Dean Lettice's vocals - though largely uniform - are sickening throughout: high-pitched, abrasive, and anguished, they are the cries of a man forced to watch the new Ghostbusters movie on repeat for a thousand years. Occasionally they dwell lower in the register - croaking and tormented - but on the whole a constant blanket of sharpness stabs and prods through the mix, often accompanied by a slightly deeper backing vocal that serves to fatten the already full-bodied sound.

I'm surprised - in a pleasant 'just found a fiver on the bottom of my shoe' sort of way - by the variety of sounds in The Great Mortality; simultaneously I'm impressed by the the core black-metal intensity: it's pessimistic, haunting, throbbing with energy and most importantly rammed with good riffs and interesting progressions. The unholy trinity of an album of this sort for me is riffs, atmosphere and flow: The Great Mortality achieves all three. 'Pestmeester', the fifth track, opens with a mid-paced crusty onslaught that is lightly caressed with ghostly chantings and moments of unorthodox disharmony akin to the equally unorthodox approach of French weirdos Deathspell Omega and Spektr. 'Plague Herald' is similar, it's tempo even steadier with traces of, what to me, sounds like a sort of of evil hardcore-punk groove that demands to be headbanged to. The final track, 'Brethren of the Cross', opens with a deluge of hazy guitars before settling down into a more intricate and steady ritual. It really is captivating riff after captivating riff, enhanced by truly pained vocals and solid and dynamic bass lines; the drumming is just sort of there doing its thing, nothing out of the ordinary, but too distractedly abhorrent either. The album as a whole is nothing totally bizarre or original, it's not going to open up your mind to an alternate reality that you didn't know existed, but it will certainly rejuvenate that evil alter-ego - that little black-metal gremlin - that we know exists somewhere in the corner of our brain, nestled comfortably between daily worries and anxieties.
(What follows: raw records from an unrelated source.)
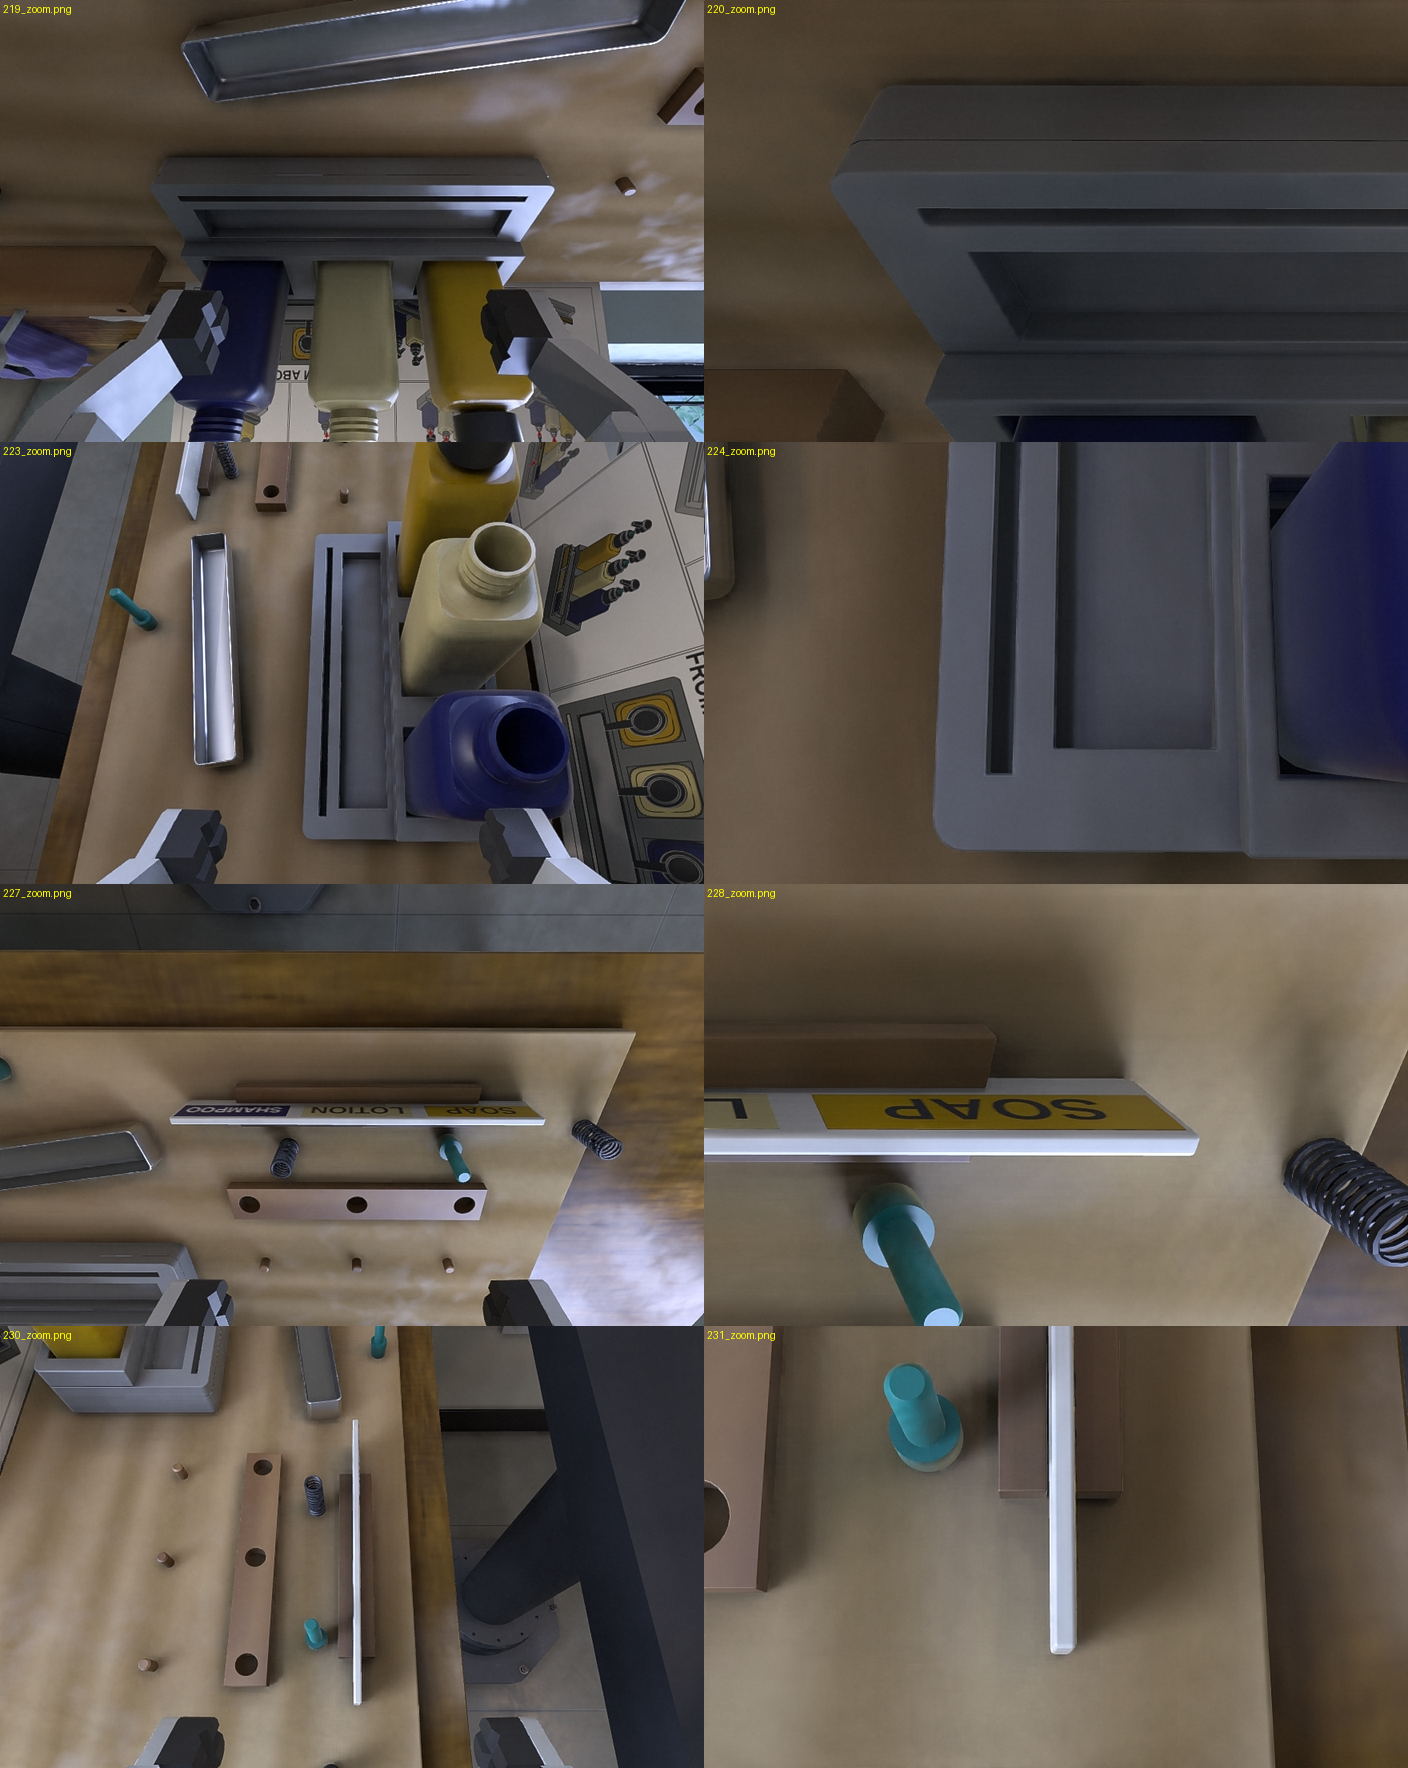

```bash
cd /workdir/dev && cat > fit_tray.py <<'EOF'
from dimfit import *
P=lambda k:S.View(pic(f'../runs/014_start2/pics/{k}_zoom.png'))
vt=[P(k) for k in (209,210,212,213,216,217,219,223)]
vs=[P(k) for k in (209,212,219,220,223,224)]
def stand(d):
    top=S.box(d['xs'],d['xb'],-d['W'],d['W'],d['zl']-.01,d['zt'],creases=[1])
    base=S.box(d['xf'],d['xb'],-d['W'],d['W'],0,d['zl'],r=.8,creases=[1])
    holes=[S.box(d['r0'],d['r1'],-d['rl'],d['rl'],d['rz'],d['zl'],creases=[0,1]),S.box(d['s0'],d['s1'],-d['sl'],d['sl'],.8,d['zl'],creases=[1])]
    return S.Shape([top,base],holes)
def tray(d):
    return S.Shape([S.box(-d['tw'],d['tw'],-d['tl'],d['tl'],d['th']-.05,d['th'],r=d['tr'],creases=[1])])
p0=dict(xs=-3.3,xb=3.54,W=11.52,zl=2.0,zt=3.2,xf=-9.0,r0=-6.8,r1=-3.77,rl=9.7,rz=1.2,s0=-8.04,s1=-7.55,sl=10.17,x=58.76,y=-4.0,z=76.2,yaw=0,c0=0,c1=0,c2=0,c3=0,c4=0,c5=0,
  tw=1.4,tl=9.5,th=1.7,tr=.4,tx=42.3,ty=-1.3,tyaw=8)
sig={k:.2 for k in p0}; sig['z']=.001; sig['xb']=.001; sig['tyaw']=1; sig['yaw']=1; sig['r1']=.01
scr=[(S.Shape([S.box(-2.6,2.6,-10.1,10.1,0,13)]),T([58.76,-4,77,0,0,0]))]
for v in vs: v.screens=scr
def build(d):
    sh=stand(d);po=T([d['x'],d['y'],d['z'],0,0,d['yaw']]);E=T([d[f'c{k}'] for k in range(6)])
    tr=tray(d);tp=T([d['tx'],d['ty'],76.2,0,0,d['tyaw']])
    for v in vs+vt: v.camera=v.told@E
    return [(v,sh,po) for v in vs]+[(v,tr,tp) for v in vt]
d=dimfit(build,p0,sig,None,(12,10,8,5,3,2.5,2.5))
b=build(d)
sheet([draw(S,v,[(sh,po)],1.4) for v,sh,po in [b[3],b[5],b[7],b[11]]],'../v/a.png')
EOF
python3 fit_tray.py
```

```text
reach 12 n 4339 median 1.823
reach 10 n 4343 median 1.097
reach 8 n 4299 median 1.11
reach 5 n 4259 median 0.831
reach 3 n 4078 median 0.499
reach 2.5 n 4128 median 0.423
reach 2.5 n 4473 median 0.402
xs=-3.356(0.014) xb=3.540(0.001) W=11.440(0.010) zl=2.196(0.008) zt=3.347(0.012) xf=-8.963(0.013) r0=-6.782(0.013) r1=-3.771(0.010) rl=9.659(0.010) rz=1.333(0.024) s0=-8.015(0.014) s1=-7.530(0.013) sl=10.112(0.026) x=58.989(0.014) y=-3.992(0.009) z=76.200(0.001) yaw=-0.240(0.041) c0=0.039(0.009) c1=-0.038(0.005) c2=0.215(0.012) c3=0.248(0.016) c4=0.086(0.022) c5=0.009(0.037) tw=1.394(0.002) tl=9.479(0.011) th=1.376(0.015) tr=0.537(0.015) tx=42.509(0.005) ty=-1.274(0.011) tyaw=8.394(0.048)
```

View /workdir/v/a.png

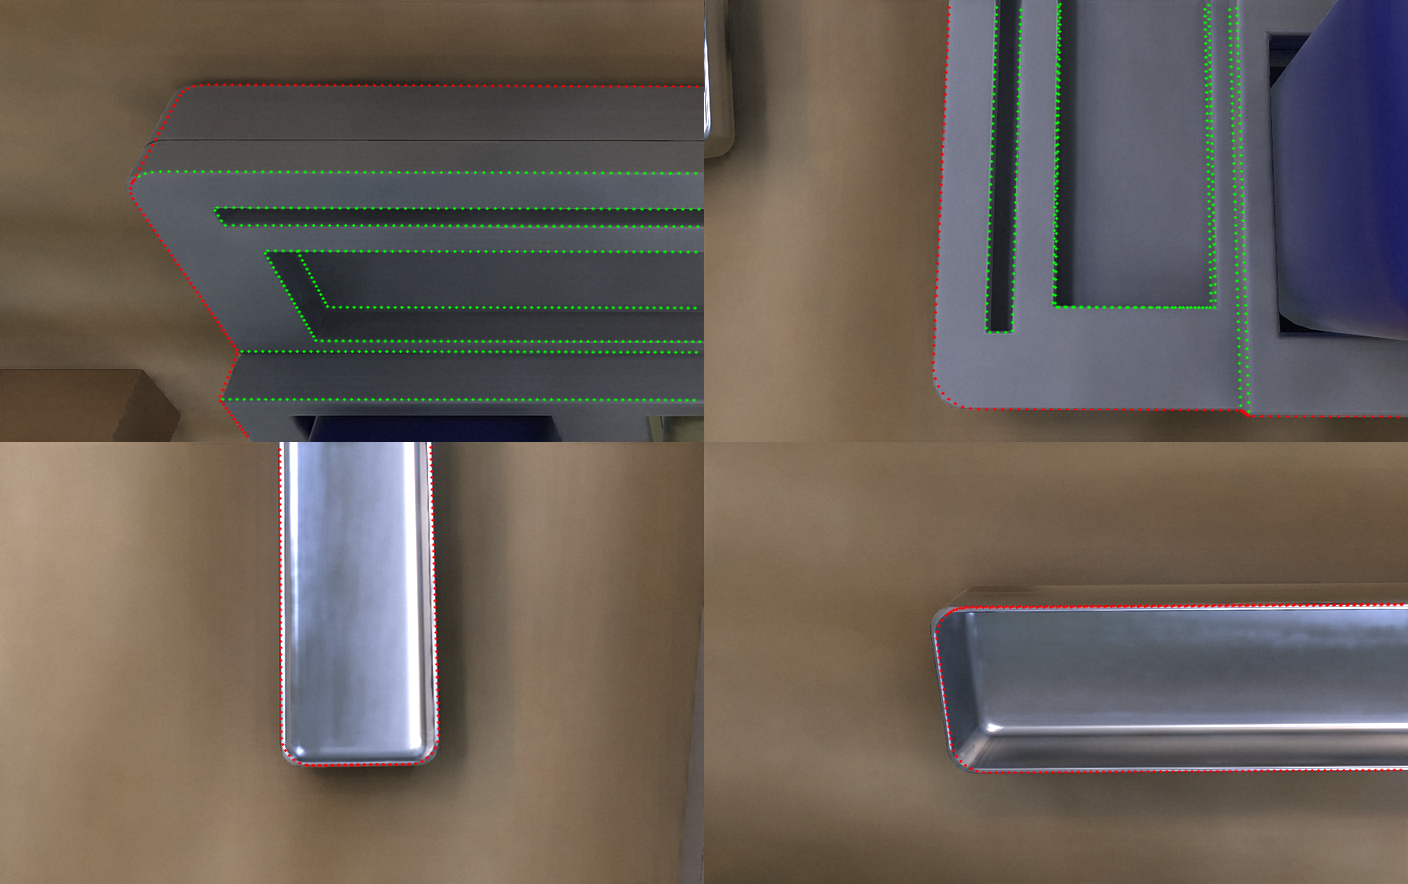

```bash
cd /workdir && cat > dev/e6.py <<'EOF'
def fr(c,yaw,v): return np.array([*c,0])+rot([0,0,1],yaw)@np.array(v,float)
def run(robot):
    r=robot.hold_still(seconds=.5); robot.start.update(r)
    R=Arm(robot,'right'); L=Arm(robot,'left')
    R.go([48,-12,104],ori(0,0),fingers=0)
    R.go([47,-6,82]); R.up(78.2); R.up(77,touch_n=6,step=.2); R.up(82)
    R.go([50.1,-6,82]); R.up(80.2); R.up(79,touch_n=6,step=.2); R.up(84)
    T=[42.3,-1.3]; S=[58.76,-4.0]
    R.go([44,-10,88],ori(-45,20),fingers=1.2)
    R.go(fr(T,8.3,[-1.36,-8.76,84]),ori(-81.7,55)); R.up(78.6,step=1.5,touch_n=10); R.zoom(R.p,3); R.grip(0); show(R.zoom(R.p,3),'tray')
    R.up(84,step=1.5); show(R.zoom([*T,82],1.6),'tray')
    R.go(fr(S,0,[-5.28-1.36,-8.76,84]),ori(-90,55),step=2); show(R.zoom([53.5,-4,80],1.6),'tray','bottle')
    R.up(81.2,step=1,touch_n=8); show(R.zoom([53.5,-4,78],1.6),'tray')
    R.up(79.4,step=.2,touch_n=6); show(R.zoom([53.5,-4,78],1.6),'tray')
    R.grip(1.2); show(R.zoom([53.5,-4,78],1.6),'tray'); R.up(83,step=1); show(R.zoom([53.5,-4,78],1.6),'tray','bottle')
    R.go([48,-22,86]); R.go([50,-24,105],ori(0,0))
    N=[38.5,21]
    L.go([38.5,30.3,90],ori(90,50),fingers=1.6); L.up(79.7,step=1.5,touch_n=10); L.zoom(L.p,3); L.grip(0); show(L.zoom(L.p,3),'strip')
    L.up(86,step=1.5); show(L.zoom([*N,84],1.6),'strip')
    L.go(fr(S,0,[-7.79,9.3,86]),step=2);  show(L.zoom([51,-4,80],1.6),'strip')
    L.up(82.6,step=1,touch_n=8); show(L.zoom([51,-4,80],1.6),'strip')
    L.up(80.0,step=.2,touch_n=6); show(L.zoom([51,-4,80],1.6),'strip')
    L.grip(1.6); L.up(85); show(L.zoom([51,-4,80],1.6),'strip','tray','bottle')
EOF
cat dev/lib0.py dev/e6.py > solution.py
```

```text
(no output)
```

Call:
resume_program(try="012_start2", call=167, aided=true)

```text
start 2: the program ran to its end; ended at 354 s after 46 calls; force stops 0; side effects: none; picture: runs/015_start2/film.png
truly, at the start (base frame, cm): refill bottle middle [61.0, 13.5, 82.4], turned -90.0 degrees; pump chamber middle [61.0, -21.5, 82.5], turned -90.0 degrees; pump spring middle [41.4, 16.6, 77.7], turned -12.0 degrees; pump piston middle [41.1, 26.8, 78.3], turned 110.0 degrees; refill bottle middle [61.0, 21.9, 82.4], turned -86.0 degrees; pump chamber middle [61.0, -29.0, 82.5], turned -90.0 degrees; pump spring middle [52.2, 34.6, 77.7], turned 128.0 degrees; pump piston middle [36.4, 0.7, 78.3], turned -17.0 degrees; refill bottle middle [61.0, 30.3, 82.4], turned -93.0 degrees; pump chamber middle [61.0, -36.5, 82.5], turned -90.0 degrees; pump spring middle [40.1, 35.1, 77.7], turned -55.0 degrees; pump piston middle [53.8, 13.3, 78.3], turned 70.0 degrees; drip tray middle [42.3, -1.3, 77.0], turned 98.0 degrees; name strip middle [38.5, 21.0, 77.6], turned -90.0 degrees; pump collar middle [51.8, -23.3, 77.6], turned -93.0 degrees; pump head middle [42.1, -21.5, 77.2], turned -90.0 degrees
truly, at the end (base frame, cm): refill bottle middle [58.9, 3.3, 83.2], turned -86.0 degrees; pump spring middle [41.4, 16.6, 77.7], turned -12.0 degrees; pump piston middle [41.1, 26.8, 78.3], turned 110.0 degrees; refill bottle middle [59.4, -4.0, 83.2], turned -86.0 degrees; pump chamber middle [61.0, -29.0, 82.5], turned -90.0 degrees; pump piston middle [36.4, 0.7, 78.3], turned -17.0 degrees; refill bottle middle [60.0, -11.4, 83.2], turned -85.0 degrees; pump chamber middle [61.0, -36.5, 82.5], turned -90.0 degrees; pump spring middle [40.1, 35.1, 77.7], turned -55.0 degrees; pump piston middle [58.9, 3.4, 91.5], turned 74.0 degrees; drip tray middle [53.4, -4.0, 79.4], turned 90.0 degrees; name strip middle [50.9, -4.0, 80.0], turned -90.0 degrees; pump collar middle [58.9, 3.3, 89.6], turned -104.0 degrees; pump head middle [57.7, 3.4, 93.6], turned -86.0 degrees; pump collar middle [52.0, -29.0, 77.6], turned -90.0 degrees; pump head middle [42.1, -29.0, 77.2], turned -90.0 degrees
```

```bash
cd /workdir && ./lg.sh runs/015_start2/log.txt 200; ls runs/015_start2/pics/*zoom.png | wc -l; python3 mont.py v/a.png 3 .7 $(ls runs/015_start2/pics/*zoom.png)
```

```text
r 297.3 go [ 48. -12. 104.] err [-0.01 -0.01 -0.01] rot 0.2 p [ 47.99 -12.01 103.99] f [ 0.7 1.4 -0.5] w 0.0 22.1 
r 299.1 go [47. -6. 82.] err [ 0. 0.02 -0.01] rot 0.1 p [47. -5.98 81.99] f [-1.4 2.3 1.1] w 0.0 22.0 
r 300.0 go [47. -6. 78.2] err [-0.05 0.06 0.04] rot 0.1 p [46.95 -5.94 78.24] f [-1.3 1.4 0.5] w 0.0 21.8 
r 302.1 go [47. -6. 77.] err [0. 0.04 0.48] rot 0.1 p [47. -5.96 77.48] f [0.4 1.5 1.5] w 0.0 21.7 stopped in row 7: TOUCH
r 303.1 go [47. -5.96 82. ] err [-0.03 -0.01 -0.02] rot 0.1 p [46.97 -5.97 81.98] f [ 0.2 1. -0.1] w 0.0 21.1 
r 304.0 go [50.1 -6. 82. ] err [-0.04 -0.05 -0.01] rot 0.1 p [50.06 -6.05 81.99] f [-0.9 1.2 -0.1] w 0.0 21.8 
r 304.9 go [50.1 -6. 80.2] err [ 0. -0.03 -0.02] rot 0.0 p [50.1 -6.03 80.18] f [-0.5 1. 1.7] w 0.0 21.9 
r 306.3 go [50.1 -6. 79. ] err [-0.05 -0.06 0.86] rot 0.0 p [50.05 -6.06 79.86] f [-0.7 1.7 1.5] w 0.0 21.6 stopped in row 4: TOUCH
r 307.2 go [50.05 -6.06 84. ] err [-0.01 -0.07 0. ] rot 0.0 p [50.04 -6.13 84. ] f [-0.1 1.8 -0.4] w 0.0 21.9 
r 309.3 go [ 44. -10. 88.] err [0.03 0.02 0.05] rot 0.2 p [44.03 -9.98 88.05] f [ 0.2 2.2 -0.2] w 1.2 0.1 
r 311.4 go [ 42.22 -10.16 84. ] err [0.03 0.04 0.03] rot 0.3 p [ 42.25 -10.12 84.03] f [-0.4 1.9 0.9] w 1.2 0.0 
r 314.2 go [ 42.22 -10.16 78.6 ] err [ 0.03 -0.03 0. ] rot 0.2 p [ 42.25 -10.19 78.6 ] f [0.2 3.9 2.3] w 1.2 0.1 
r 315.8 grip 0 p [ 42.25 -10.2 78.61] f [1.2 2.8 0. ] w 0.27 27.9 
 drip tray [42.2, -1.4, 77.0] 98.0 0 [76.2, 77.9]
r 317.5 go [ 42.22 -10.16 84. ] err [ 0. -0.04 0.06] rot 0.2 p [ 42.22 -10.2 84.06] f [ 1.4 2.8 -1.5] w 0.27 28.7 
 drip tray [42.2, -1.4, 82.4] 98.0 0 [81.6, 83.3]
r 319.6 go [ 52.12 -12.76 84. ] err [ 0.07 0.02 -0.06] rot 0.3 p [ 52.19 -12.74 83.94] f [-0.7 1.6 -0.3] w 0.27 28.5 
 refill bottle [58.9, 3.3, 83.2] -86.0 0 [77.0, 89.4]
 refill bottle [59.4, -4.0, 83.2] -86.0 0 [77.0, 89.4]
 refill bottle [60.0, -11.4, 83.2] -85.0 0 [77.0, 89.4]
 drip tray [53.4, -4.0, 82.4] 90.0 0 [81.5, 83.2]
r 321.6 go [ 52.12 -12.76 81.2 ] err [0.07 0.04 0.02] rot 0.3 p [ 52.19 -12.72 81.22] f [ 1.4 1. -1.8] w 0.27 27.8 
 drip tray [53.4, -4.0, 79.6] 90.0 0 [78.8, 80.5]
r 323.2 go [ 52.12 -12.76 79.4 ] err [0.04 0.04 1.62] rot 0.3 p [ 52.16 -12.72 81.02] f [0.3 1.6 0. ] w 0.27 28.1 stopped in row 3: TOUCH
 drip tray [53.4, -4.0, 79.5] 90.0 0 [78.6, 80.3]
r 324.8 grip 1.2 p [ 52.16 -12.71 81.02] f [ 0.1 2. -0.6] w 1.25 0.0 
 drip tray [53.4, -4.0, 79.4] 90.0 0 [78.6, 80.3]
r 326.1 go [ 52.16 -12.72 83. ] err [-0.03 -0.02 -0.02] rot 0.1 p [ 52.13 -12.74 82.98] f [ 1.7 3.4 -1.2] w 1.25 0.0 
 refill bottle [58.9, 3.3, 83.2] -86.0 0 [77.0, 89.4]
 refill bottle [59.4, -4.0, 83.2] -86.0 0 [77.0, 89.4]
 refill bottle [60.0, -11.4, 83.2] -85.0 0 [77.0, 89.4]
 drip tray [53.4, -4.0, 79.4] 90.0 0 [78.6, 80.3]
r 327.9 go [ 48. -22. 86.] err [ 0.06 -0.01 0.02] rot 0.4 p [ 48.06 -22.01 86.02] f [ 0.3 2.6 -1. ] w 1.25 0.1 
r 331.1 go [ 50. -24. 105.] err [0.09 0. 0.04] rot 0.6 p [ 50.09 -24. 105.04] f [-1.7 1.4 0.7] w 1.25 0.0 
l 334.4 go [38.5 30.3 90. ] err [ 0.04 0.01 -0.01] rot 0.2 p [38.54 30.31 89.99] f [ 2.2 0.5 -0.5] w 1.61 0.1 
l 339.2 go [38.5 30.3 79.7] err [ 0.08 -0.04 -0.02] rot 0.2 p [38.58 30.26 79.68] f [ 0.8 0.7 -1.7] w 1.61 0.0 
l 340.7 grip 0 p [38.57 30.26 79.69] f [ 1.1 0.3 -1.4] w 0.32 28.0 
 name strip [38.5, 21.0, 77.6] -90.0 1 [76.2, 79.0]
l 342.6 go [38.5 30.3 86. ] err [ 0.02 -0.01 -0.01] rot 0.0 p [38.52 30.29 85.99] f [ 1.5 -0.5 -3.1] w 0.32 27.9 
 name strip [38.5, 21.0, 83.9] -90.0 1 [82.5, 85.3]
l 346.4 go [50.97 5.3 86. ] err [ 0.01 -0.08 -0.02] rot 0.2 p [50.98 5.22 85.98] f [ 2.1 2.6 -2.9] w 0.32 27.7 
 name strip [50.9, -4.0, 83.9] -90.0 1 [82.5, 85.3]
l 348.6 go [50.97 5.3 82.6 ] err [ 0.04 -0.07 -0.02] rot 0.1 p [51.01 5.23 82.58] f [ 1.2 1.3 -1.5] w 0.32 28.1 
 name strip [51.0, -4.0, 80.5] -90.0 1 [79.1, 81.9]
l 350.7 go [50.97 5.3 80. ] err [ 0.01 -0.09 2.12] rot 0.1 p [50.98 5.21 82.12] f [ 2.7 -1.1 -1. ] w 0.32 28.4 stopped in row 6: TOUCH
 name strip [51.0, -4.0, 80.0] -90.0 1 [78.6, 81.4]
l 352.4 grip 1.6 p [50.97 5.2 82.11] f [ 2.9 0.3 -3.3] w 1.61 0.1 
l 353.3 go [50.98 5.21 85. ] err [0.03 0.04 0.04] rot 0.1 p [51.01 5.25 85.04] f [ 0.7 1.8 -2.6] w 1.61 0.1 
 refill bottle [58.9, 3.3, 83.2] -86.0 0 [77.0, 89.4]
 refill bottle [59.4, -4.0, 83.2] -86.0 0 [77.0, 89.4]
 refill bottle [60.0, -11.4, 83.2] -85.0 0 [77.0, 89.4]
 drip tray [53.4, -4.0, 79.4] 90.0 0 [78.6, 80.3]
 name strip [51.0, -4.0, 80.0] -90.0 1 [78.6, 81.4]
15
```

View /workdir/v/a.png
Part Deathspell Omega, part Darkthrone, part Abigor: an unholy trinity channeled, to great effect, into The Great Mortality. It's a richly textured and  has many moments worth revisiting. The Infernal Sea are an integral part of an  interesting and diverse British black-metal scene. Over the last few years many British bands have solidified themselves on the international stage and the diversity of British bands (Winterfylleth, Wodensthrone, A Forest of Stars, Fen, Saor, Voices, Old Corpse Road, Ninkharsag, The Meads of Asphodel, Anaal Nathrakh and many others I've not enough room or patience to list) is incredibly encouraging. The Infernal Sea are one such band carrying the plague-infested banners of the British scene to great heights, and long may it continue.